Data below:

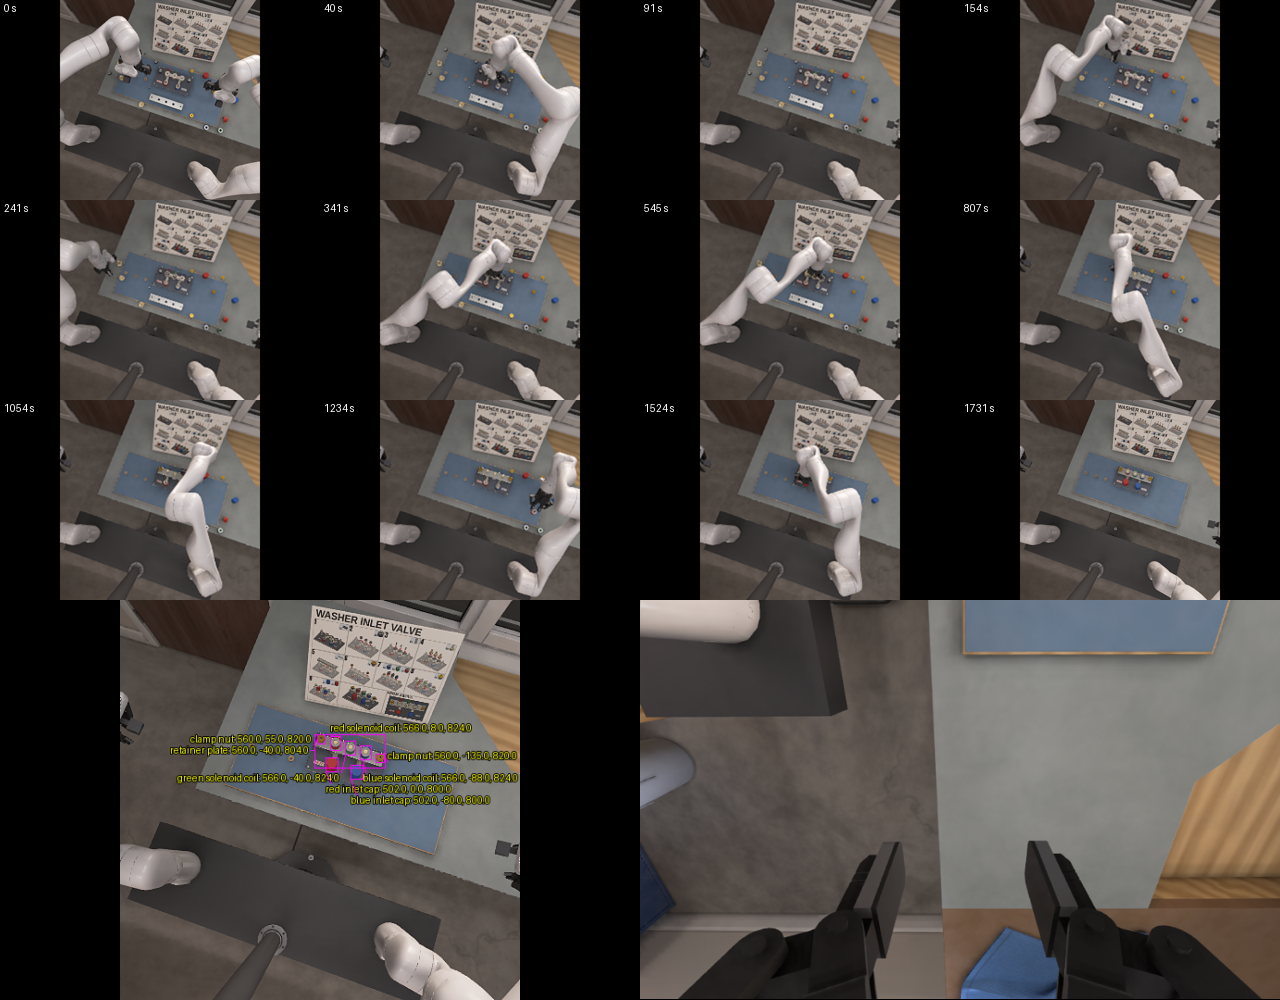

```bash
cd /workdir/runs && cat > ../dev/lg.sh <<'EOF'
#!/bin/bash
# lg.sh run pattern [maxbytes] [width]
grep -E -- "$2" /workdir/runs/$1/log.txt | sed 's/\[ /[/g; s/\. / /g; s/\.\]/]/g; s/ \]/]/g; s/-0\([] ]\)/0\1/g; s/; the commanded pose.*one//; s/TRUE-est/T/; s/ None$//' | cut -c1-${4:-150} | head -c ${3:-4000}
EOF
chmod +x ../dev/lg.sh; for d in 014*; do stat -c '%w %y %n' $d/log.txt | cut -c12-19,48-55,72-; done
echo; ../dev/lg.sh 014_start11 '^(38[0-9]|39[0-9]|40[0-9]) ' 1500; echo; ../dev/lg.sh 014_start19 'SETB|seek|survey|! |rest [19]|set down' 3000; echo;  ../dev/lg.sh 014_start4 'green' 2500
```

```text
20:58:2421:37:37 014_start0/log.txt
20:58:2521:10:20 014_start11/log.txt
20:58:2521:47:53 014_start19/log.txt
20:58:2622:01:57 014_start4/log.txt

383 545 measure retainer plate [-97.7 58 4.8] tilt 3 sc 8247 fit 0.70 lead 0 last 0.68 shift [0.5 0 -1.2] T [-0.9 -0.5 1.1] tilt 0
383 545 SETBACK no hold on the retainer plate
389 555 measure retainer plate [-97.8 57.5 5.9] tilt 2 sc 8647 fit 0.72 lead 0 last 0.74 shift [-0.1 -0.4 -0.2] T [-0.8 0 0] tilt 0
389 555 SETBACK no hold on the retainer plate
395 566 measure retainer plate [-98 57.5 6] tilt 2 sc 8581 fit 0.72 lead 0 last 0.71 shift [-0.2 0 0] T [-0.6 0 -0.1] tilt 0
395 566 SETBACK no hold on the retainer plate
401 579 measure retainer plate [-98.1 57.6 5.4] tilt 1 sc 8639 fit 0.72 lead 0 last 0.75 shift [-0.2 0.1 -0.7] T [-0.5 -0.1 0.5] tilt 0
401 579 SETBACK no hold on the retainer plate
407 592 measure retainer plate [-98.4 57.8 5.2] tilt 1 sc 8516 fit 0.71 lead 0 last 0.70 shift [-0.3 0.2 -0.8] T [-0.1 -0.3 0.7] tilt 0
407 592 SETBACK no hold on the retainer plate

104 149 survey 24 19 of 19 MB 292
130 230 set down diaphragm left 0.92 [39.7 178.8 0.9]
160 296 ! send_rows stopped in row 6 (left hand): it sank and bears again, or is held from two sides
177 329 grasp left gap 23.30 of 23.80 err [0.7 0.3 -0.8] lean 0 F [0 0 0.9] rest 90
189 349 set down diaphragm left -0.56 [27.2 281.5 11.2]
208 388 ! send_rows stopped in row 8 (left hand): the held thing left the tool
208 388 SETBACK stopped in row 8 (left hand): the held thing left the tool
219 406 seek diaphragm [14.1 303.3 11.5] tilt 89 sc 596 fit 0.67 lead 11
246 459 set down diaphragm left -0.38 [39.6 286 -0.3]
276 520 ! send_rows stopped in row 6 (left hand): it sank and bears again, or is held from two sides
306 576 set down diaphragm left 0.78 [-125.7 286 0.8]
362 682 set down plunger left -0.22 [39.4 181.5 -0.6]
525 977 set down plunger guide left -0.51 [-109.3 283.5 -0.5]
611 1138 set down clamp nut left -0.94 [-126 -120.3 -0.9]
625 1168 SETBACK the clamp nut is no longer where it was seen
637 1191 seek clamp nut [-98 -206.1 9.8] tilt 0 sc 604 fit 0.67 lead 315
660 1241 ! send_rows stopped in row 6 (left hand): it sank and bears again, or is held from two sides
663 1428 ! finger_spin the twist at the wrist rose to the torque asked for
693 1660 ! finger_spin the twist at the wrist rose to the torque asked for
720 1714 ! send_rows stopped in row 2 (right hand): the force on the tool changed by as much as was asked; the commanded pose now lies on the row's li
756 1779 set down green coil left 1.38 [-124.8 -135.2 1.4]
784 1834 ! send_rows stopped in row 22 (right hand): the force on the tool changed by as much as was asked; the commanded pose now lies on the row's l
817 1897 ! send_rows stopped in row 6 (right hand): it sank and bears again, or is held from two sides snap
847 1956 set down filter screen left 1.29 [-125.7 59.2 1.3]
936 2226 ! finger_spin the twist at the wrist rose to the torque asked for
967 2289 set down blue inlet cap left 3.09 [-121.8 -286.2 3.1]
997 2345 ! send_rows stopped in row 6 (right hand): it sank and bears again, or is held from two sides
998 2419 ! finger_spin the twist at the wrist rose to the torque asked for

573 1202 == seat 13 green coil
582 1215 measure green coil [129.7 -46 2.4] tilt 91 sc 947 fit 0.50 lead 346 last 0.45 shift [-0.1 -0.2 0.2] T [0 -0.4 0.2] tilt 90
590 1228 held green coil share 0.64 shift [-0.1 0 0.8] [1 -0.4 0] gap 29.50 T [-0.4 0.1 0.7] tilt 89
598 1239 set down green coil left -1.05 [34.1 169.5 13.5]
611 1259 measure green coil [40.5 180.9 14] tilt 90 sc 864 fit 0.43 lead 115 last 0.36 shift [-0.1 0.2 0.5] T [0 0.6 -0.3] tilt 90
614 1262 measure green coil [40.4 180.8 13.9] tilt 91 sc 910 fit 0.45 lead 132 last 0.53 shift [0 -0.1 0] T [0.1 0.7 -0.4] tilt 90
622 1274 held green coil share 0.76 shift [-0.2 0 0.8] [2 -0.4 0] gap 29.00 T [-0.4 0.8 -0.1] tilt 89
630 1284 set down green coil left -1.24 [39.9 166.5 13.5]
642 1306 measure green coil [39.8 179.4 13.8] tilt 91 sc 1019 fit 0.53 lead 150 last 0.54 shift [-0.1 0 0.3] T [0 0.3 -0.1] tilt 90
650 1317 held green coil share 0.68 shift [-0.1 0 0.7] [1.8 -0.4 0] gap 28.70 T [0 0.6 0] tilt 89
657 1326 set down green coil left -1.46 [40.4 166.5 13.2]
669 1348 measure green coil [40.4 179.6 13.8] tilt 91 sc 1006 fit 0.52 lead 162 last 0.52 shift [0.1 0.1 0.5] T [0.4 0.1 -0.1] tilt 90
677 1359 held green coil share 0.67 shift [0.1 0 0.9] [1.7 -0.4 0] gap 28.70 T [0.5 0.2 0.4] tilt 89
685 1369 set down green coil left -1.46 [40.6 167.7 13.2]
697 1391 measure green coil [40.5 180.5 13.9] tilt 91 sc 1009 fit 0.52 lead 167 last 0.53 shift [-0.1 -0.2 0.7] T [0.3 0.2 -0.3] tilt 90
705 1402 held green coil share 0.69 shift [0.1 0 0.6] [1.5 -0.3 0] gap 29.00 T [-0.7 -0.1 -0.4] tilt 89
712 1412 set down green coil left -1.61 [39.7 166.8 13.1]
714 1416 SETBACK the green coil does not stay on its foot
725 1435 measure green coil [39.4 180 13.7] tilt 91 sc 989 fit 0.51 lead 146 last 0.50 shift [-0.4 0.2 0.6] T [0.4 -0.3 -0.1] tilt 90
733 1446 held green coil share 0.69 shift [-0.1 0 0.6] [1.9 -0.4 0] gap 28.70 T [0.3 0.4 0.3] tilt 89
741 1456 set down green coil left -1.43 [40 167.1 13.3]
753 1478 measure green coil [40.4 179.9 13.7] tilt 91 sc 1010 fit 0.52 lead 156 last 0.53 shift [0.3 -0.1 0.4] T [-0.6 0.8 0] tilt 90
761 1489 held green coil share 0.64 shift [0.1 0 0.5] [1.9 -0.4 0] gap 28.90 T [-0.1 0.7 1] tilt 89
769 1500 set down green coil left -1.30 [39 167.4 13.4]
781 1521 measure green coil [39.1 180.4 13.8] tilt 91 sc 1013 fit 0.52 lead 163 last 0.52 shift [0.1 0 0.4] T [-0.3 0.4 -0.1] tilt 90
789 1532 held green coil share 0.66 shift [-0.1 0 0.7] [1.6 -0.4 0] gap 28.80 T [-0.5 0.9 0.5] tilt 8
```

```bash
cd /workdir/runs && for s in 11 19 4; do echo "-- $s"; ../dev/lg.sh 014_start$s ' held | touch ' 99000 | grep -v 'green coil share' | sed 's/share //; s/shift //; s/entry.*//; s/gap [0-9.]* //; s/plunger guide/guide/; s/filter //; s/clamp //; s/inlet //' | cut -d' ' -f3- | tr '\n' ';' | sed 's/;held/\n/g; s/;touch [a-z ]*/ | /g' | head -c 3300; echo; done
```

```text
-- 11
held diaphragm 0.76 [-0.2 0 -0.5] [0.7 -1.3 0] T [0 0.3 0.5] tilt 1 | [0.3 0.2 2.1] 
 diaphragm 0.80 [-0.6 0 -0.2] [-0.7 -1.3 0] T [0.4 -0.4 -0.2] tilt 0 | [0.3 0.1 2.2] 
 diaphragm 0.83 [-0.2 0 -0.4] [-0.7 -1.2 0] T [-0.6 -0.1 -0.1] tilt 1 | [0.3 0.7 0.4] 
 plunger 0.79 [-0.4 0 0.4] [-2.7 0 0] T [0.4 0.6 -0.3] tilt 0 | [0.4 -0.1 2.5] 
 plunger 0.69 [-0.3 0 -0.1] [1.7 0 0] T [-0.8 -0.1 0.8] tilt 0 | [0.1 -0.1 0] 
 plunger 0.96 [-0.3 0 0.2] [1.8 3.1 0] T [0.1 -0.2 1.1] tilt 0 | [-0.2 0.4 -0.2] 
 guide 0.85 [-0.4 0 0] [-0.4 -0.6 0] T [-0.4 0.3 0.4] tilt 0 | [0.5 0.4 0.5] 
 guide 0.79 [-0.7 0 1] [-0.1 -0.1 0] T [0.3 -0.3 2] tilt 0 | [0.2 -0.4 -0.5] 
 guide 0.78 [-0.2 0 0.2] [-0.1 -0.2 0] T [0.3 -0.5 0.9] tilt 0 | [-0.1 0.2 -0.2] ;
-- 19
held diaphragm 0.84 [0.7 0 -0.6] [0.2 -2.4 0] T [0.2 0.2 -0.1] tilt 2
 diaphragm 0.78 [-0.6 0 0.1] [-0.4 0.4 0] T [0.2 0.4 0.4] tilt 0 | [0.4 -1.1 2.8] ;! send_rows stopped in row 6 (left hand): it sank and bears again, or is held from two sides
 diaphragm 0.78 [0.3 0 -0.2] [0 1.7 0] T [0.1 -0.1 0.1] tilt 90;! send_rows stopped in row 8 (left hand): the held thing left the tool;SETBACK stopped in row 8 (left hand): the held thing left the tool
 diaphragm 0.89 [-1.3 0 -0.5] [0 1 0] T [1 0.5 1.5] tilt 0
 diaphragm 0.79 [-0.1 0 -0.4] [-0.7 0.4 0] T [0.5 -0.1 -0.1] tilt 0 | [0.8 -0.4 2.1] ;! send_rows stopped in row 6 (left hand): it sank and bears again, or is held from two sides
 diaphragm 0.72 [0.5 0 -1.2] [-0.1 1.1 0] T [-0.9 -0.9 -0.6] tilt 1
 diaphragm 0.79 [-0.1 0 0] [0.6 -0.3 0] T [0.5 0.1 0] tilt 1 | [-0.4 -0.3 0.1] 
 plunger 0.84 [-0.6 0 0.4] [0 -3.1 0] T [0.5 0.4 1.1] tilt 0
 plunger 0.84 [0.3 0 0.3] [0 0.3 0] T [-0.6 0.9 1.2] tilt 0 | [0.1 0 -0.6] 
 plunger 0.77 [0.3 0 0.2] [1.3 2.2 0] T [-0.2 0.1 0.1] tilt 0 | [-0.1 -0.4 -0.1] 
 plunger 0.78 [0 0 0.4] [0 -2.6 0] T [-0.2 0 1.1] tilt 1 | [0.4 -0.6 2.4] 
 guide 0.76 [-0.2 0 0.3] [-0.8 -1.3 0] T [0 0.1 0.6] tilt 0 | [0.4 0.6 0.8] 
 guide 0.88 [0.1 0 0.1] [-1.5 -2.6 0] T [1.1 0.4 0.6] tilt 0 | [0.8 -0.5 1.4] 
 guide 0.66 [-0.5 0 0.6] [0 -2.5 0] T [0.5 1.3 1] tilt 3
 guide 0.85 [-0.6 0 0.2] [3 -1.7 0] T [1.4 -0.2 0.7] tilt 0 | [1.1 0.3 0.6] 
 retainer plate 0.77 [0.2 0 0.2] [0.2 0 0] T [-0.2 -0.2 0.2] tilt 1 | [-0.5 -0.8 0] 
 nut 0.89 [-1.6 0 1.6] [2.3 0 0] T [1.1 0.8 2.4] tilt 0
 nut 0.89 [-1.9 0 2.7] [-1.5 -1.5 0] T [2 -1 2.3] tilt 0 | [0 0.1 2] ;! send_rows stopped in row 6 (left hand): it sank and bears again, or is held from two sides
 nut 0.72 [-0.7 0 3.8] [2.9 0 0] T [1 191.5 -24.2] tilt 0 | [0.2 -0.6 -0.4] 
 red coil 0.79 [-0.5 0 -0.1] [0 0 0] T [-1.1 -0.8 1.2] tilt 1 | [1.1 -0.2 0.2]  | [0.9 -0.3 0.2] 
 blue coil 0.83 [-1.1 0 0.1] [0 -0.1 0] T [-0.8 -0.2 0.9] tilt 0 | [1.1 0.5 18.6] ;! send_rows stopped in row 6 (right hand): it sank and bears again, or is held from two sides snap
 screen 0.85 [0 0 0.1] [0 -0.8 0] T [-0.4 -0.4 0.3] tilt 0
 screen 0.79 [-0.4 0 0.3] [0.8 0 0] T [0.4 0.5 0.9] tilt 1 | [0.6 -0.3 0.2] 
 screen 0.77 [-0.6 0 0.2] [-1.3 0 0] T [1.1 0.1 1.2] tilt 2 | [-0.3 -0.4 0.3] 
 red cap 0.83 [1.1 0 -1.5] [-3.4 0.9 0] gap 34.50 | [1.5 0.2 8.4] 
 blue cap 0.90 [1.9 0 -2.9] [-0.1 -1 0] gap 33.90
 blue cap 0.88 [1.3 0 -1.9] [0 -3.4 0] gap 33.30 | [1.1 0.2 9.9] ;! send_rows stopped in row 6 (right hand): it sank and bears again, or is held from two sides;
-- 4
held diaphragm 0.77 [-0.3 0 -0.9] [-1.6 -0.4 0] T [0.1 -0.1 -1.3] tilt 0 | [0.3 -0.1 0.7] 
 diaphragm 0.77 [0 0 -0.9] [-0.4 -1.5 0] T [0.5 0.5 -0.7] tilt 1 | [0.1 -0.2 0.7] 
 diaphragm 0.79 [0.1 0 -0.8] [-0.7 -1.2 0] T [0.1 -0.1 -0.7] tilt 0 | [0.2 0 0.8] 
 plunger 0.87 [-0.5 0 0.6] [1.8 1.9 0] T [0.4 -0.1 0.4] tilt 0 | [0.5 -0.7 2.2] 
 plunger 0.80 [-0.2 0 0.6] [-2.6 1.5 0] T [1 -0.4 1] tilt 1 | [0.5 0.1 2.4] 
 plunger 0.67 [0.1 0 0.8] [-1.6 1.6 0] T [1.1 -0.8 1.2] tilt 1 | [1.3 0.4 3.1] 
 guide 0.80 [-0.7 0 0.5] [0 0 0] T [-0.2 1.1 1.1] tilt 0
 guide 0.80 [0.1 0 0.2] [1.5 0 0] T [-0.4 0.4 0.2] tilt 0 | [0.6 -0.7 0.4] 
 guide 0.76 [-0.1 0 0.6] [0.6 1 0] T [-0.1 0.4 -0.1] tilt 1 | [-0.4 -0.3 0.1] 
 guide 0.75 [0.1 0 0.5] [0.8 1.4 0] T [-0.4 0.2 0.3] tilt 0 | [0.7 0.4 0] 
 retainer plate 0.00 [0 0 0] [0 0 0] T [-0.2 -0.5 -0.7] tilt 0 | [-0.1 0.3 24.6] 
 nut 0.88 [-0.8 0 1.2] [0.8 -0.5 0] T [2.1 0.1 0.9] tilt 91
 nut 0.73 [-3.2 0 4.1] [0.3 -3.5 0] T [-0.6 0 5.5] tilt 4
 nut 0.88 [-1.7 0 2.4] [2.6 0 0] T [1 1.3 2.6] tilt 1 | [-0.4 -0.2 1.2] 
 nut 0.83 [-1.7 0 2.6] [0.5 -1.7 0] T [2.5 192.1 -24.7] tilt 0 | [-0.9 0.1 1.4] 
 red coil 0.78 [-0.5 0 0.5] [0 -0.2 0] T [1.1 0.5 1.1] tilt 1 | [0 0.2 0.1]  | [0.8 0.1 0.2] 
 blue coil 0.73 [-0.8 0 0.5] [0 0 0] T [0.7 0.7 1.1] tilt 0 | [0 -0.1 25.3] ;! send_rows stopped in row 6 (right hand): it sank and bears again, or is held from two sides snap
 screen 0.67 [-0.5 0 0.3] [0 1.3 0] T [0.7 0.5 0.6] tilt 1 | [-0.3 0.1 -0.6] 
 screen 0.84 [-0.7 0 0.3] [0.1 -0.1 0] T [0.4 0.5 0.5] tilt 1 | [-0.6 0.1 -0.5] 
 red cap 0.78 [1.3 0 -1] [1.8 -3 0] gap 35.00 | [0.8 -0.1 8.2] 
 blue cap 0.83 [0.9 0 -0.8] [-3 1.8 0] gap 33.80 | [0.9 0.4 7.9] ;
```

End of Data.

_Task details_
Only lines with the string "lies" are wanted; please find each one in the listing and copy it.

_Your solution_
720 1714 ! send_rows stopped in row 2 (right hand): the force on the tool changed by as much as was asked; the commanded pose now lies on the row's li
784 1834 ! send_rows stopped in row 22 (right hand): the force on the tool changed by as much as was asked; the commanded pose now lies on the row's l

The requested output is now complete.